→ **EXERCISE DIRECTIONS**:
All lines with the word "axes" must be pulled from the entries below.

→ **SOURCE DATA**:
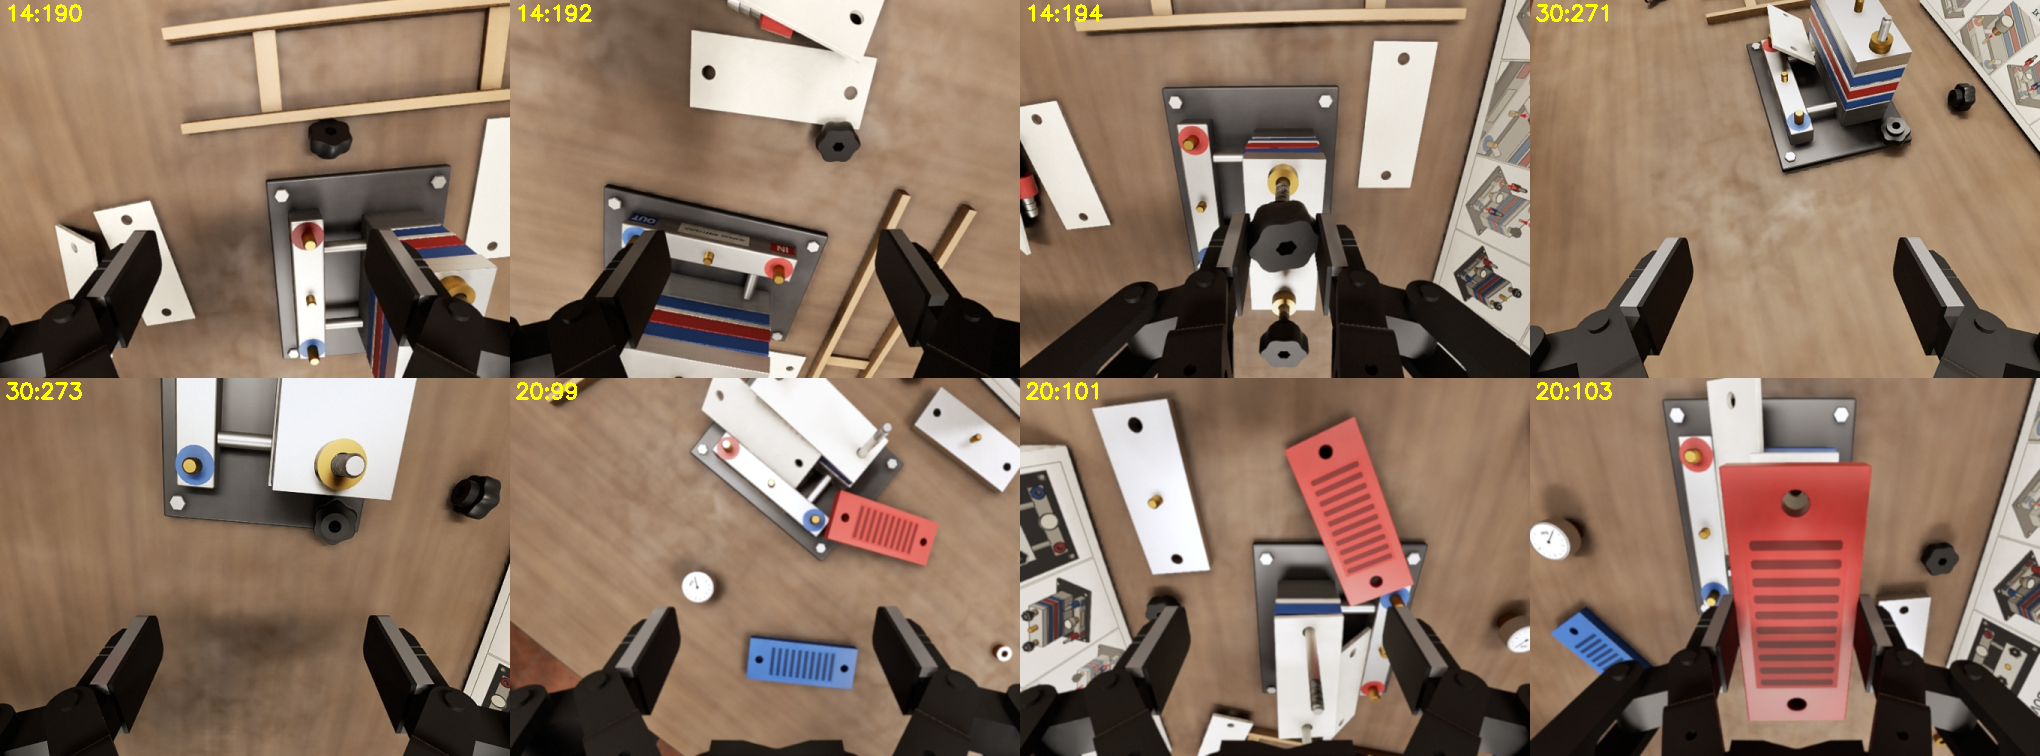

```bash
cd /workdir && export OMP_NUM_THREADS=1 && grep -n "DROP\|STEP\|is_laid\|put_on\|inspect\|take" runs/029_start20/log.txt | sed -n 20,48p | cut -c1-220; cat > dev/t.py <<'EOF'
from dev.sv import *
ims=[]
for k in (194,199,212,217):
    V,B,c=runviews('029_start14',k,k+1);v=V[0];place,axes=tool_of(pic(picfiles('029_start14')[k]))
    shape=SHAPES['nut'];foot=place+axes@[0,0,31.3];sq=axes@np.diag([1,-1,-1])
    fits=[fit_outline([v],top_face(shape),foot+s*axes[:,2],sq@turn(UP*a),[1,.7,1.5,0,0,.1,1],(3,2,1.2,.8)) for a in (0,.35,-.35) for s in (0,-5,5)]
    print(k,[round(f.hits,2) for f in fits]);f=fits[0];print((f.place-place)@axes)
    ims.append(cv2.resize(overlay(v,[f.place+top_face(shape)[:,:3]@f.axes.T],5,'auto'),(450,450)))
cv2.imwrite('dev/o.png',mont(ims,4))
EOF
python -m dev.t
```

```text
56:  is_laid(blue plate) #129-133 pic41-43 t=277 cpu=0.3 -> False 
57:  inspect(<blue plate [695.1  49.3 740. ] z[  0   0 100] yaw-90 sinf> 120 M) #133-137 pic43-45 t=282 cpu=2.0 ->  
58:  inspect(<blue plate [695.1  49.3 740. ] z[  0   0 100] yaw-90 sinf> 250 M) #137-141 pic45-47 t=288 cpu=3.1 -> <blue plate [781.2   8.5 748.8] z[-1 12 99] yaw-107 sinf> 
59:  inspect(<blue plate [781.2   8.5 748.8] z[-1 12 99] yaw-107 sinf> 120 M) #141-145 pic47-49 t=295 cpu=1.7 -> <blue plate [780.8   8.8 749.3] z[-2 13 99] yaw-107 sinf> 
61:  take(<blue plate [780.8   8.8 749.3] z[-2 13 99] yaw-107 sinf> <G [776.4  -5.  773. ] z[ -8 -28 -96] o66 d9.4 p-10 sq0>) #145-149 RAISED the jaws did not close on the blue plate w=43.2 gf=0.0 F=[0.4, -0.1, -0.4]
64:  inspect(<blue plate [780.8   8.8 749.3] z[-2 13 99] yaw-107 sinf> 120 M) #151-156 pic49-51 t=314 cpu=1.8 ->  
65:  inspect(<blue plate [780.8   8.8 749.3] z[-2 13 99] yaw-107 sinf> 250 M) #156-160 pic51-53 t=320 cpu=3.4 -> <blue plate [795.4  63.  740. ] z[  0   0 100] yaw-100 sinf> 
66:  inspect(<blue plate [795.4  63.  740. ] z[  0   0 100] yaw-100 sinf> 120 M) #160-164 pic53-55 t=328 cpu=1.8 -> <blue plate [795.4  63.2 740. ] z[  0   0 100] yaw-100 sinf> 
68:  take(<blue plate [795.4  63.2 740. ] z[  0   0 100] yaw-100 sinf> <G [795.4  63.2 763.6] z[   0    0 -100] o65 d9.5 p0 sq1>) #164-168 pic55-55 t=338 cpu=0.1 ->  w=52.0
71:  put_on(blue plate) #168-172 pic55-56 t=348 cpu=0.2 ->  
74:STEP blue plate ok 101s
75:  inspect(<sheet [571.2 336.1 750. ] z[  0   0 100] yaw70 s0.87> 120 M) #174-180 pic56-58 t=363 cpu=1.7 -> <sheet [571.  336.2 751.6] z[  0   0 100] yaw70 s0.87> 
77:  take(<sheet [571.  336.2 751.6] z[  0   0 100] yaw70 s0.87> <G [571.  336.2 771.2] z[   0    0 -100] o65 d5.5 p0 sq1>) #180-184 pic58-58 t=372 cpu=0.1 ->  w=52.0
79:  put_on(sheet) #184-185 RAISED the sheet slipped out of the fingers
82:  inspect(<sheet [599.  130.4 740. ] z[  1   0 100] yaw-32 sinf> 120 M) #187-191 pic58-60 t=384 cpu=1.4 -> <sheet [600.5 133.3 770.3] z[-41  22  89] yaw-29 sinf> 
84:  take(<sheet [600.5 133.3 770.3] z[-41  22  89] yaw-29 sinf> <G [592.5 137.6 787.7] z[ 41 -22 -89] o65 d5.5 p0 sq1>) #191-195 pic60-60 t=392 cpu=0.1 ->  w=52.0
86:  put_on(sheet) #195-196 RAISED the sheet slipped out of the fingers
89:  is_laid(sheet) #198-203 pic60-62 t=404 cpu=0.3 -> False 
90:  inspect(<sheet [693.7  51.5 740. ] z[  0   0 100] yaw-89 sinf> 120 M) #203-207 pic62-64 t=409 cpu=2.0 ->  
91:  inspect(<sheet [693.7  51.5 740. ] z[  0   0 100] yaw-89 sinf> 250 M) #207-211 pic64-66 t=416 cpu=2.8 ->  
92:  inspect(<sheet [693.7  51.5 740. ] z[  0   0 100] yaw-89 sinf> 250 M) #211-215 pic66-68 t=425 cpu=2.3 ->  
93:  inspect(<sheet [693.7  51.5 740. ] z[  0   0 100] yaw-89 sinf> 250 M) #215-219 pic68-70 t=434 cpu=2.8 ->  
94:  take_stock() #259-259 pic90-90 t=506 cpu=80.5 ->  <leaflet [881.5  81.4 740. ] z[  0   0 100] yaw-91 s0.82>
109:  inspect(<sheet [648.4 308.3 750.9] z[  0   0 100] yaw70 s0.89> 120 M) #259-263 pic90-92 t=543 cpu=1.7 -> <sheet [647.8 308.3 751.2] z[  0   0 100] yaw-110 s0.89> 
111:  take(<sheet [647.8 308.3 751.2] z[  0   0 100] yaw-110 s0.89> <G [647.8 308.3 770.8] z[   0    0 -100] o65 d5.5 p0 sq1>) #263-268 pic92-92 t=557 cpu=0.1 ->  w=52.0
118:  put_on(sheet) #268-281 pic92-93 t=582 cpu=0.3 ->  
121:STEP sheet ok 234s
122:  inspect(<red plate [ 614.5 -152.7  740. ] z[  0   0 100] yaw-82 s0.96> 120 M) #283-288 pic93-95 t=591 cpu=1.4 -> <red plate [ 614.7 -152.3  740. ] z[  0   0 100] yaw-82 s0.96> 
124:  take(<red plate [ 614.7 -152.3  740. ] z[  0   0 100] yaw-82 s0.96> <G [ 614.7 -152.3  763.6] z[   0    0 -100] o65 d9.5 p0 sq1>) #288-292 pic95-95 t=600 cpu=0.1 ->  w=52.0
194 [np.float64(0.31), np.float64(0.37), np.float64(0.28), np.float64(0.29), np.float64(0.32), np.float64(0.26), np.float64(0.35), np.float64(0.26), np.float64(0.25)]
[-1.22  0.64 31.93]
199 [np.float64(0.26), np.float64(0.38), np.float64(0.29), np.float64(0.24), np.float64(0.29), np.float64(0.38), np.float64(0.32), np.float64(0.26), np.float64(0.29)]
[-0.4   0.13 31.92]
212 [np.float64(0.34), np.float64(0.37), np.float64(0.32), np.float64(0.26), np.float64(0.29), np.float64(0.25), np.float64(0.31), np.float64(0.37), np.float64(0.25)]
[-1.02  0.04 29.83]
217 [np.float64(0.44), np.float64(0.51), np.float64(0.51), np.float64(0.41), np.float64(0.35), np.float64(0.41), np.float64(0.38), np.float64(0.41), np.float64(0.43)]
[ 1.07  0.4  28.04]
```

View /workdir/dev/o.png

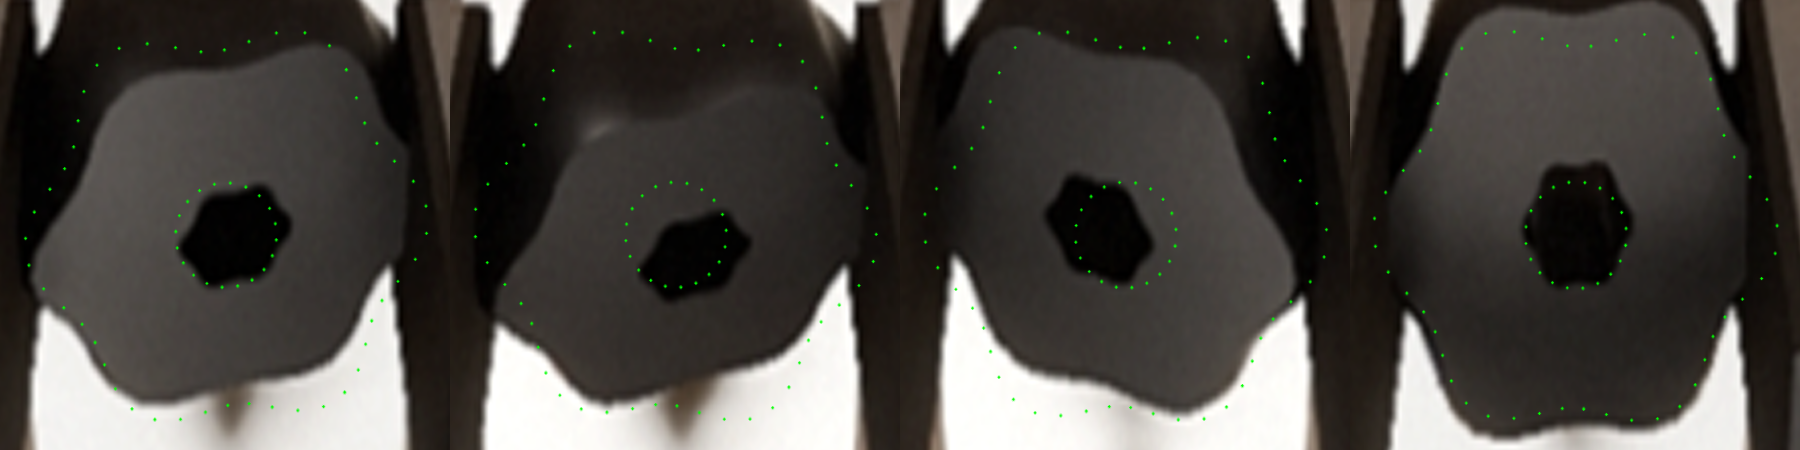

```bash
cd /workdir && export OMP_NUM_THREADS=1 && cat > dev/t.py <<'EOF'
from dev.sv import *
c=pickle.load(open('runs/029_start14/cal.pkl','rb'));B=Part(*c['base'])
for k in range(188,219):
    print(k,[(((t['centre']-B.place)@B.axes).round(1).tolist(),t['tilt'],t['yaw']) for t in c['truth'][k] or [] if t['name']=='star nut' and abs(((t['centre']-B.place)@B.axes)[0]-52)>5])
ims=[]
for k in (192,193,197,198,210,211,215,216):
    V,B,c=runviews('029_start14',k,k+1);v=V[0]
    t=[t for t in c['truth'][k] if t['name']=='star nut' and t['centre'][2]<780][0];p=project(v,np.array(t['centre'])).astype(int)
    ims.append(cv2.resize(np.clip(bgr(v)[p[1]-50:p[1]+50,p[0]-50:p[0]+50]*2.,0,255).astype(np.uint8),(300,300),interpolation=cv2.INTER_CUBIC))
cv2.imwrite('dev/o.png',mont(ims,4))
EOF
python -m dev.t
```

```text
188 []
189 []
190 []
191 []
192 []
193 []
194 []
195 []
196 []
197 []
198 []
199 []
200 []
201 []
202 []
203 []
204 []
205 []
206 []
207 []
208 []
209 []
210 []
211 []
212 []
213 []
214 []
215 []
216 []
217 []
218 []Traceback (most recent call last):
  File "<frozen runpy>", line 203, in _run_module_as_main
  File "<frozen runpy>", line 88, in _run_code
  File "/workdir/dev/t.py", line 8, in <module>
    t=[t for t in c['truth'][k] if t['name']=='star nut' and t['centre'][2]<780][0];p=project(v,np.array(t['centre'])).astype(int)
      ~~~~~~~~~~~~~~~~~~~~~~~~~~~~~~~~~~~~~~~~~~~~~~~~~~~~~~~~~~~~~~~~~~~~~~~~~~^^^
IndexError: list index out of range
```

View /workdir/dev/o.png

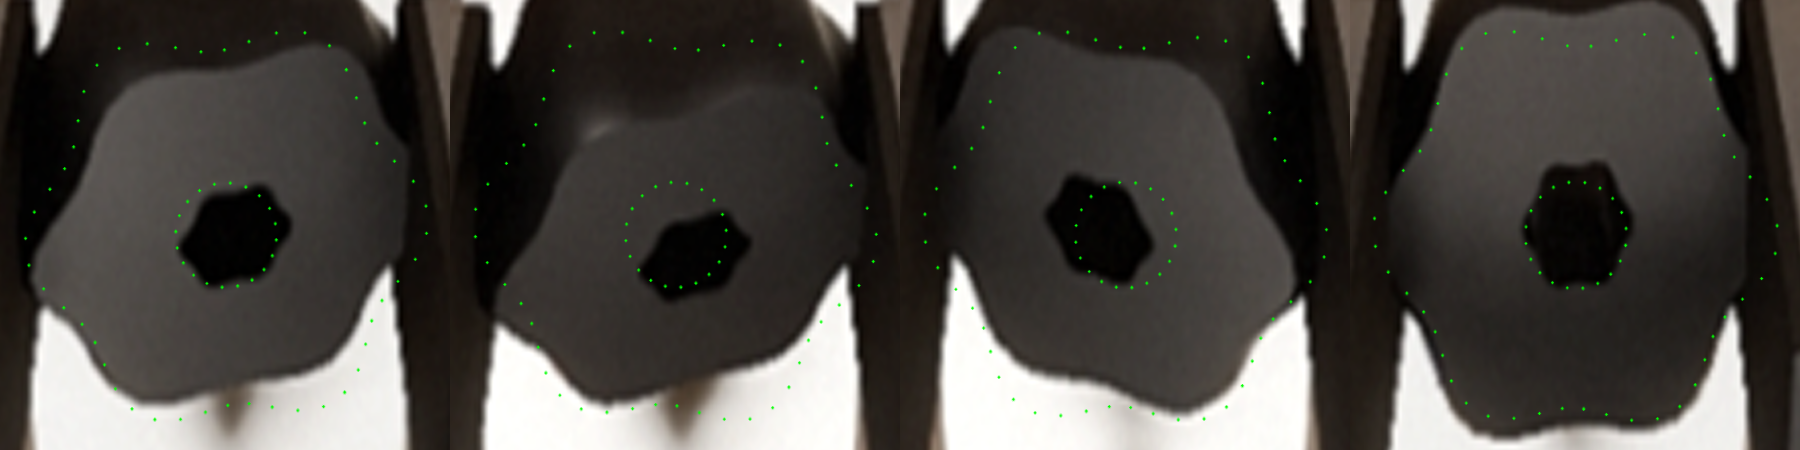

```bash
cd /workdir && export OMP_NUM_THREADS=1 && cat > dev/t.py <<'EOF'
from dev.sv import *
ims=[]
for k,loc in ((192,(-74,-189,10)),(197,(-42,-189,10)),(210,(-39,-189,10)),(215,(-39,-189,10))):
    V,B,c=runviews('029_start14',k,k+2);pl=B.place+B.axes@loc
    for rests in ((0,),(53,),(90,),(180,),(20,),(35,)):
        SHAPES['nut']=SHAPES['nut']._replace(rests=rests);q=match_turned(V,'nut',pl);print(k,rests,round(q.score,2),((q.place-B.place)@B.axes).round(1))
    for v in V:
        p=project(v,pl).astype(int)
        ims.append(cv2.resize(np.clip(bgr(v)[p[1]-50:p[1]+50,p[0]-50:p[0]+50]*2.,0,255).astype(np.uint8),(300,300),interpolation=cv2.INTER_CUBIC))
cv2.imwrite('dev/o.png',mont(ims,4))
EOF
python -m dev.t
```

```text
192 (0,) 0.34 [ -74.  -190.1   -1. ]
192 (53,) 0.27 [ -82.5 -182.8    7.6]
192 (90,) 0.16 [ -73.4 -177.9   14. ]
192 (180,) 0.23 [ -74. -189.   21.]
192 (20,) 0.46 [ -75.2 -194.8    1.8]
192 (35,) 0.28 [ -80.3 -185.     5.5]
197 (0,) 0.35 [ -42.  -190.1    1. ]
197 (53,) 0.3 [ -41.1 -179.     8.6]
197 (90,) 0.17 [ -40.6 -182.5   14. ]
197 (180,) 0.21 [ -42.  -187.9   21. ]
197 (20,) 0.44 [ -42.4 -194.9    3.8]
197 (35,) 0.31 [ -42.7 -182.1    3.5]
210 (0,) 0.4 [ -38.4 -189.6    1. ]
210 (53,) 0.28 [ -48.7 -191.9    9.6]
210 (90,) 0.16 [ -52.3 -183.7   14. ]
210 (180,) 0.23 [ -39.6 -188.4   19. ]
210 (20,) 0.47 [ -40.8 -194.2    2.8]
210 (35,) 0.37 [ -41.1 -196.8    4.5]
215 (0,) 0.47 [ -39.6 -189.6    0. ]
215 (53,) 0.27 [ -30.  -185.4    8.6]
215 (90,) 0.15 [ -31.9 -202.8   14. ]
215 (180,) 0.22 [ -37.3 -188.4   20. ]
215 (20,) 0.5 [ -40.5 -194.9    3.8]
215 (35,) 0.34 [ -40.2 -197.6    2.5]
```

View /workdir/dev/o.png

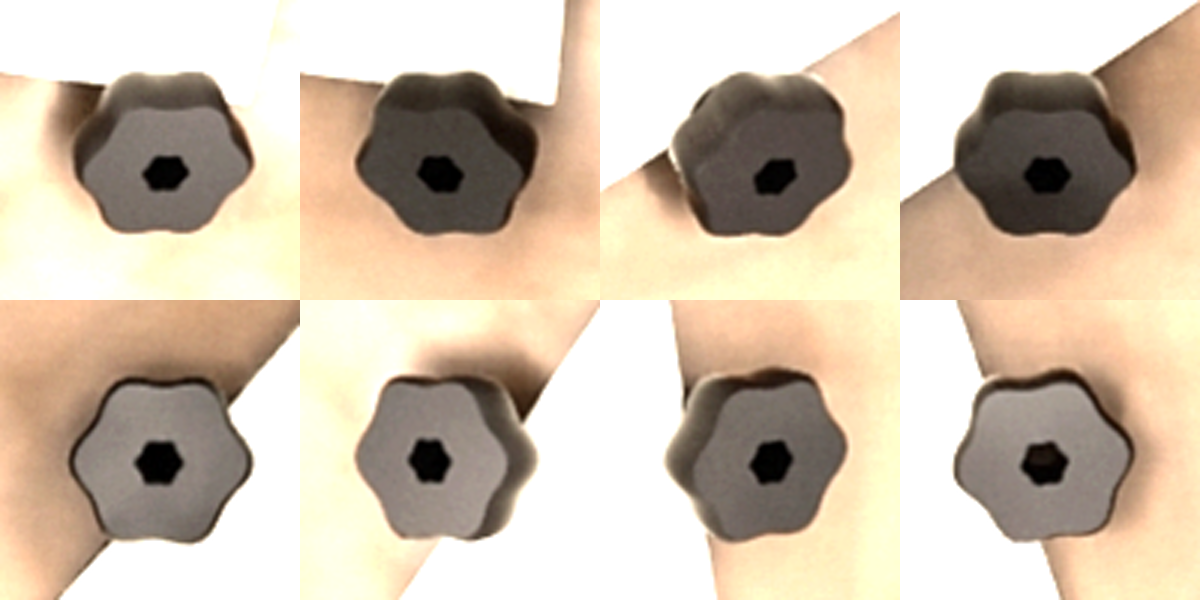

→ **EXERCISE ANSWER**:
    V,B,c=runviews('029_start14',k,k+1);v=V[0];place,axes=tool_of(pic(picfiles('029_start14')[k]))
    shape=SHAPES['nut'];foot=place+axes@[0,0,31.3];sq=axes@np.diag([1,-1,-1])
    fits=[fit_outline([v],top_face(shape),foot+s*axes[:,2],sq@turn(UP*a),[1,.7,1.5,0,0,.1,1],(3,2,1.2,.8)) for a in (0,.35,-.35) for s in (0,-5,5)]
    print(k,[round(f.hits,2) for f in fits]);f=fits[0];print((f.place-place)@axes)
    ims.append(cv2.resize(overlay(v,[f.place+top_face(shape)[:,:3]@f.axes.T],5,'auto'),(450,450)))
    print(k,[(((t['centre']-B.place)@B.axes).round(1).tolist(),t['tilt'],t['yaw']) for t in c['truth'][k] or [] if t['name']=='star nut' and abs(((t['centre']-B.place)@B.axes)[0]-52)>5])
    V,B,c=runviews('029_start14',k,k+2);pl=B.place+B.axes@loc
        SHAPES['nut']=SHAPES['nut']._replace(rests=rests);q=match_turned(V,'nut',pl);print(k,rests,round(q.score,2),((q.place-B.place)@B.axes).round(1))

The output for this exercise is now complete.